Mesmo ausente da cúpula do G20, Putin deixou claro que sua influência é incontestável

Reunião terminou com documento condenando a guerra, mas sem citar nominalmente a Rússia como agressora

  • Por Marcelo Favalli
  • 12/09/2023 14h39
PAVEL BEDNYAKOVSPUTNIK/KREMLIN/EFE/EPA Vladimir Putin está em visita ao Extremo Oriente, onde participará na EEF 2023 Vladimir Putin tem evitado viagens para países signatários do Tribunal Penal Internacional

O ministro russo das Relações Exteriores, Serguei Lavrov, passou a fazer as vezes de vice-presidente, cargo que, aliás, não existe na Rússia. O chanceler tem representado Vladimir Putin em encontros internacionais que a Rússia considera relevante. Antes do G20, na Índia, no segundo fim de semana de setembro, Lavrov falou em nome do presidente no encontro dos Brics, na África do Sul, em agosto. Existe um mandado de prisão contra Putin emitido pelo Tribunal Penal Internacional. O líder russo foi condenado por tráfico de crianças na invasão à Ucrânia. Para evitar algum tipo de crise diplomática — porque cabe cada país signatário do TPI executar a ordem de captura —, Putin não tem saído da Rússia. Em termos de decisões políticas, ele não precisa. Sua influência precede a presença. Prova disso é o parágrafo da resolução assinada pelos presentes no G20.

Quando a cúpula tratou da guerra, que já passou de um ano e meio, a carta final se apoiou em eufemismos e obviedades para poupar as potências de ter de condenar um dos seus pares. O texto que encerrou a reunião traz a seguinte frase: “Abster-se da ameaça ou do uso da força para procurar a aquisição territorial, contra a integridade territorial, soberania ou independência política de qualquer Estado”. Nada de novo. Todos os presentes em Nova Delhi corroboram a carta dos Direitos Humanos das Nações Unidas. Na lista de compromissos que baliza a ONU desde 1948, está o pacto dos Estados respeitarem a soberania alheia. A resolução que concluiu o G20 de 2023 ainda desaprova o uso de armas nucleares, menciona o sofrimento humano causado por conflitos e tenta limpar a própria barra, lembrando que aquele encontro dos países industrializados tem objetivos econômicos e pautas de desenvolvimento e preservação.
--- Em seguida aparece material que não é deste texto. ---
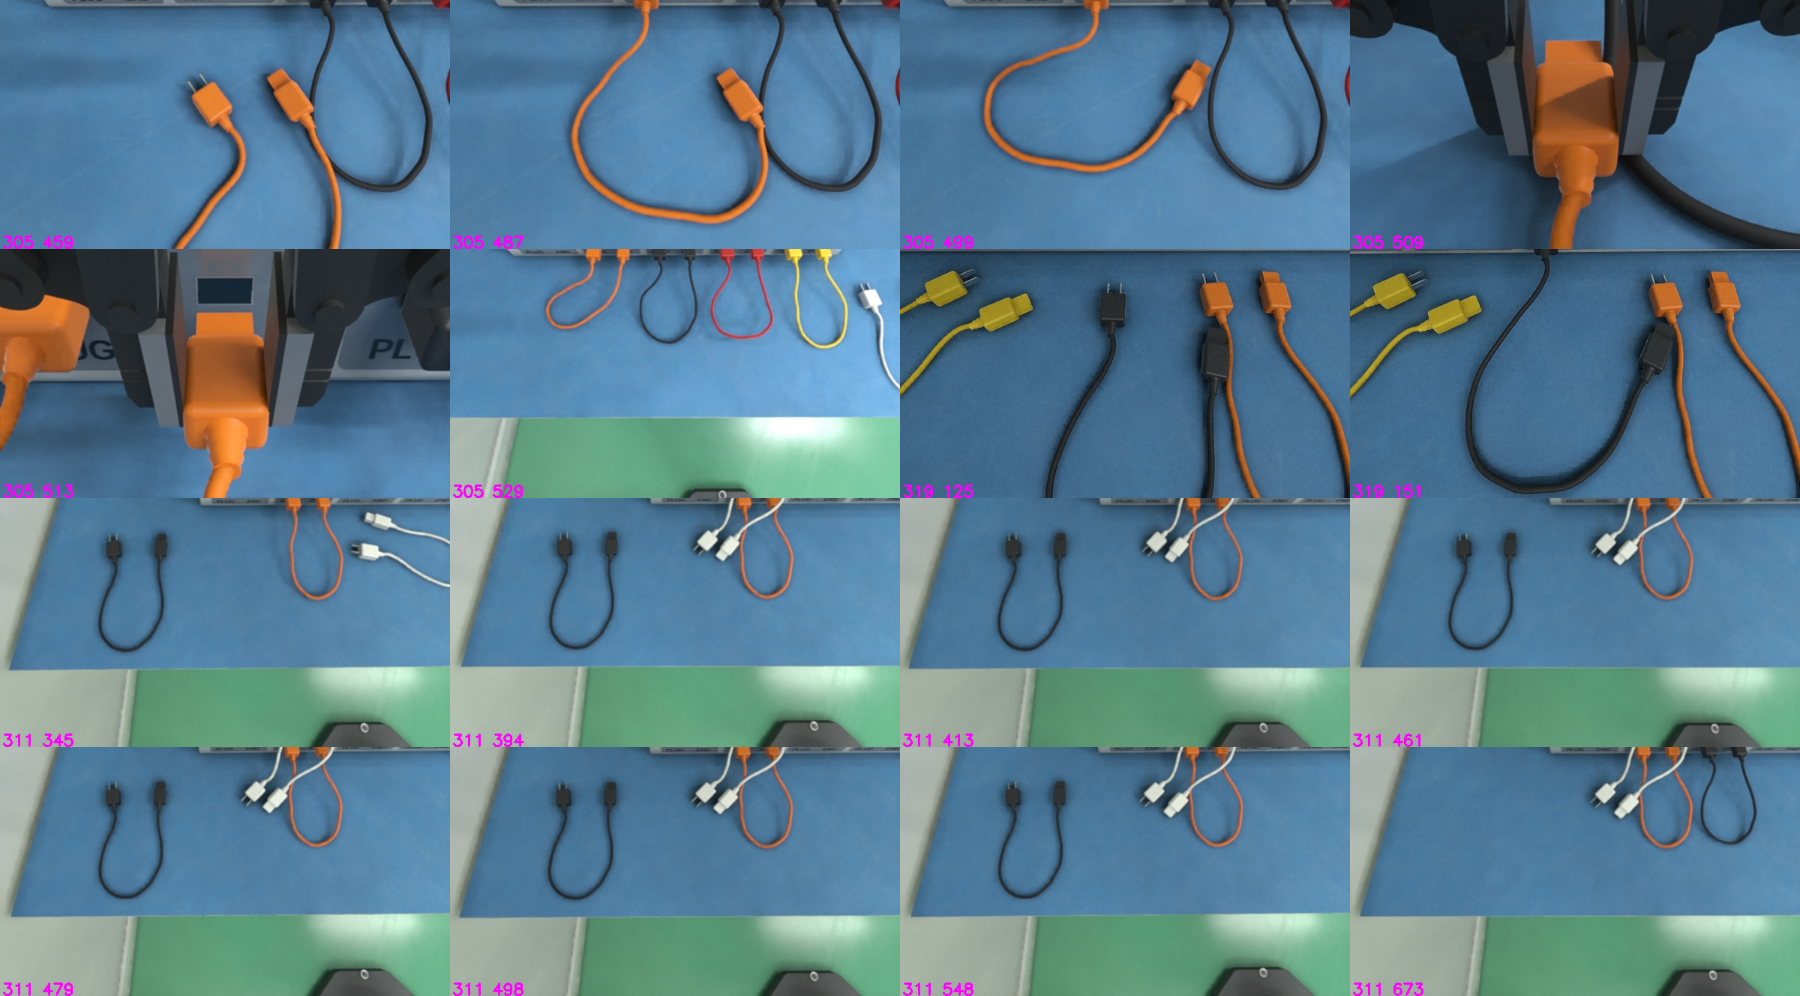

Questão bélicas devem ser tratadas no Conselho de Segurança, na qual a Rússia é membro permanente, com poder de veto a qualquer decisão desfavorável e ela mesma.

Na linguagem diplomática, muitas vezes a forma diz mais que o conteúdo. O G20 da Índia teve como anfitrião o presidente Narendra Modi, que vai enfrentar nova eleição ano que vem, assim como Vladimir Putin, diga-se de passagem. Em comum, os dois estão calçados em discursos nacionalistas. O elo entre eles são alianças econômicas ampliadas justamente devido à guerra. Com o Ocidente fechando a porta para Moscou, dois gigantes — China e Rússia — passaram a consumir o excedente de combustível e alimento que sobrou na Rússia, com os embargos impostos por Estados Unidos, Canadá, Reino Unido e União Europeia. Neste momento delicado, politicamente falando, e tão vantajoso — economicamente falando —, Narendra Modi não iria entrar em desacordo com o Kremlin. O fiel escudeiro e chanceler Serguei Lavrov disse, antes de voltar para casa, que o G20 na Índia tinha sido um “sucesso incondicional”. Mesmo ausente, Putin se fez muito presente.

Existe uma regra não escrita nas relações internacionais: países não têm amigos. Países têm interesses. Por causa dos interesses, constituem aliados. E os aliados mudam conforme mudam os interesses. A explicação se encaixa perfeitamente na situação atual do G20. Reparem que, na edição passada do encontro dos 20 Estados mais industrializados do mundo, a ata da reunião condenava — explicitamente — a Rússia pela invasão à vizinha Ucrânia. A cúpula anterior foi em Bali, na Indonésia, cuja relação com a Rússia é bem mais distante. Depois de olharmos o que aconteceu ano passado e este ano, fica a pergunta: como será o texto final do G20 de 2024, que terá o Brasil do presidente Lula como cabeça de chave?

*Esse texto não reflete, necessariamente, a opinião da Jovem Pan.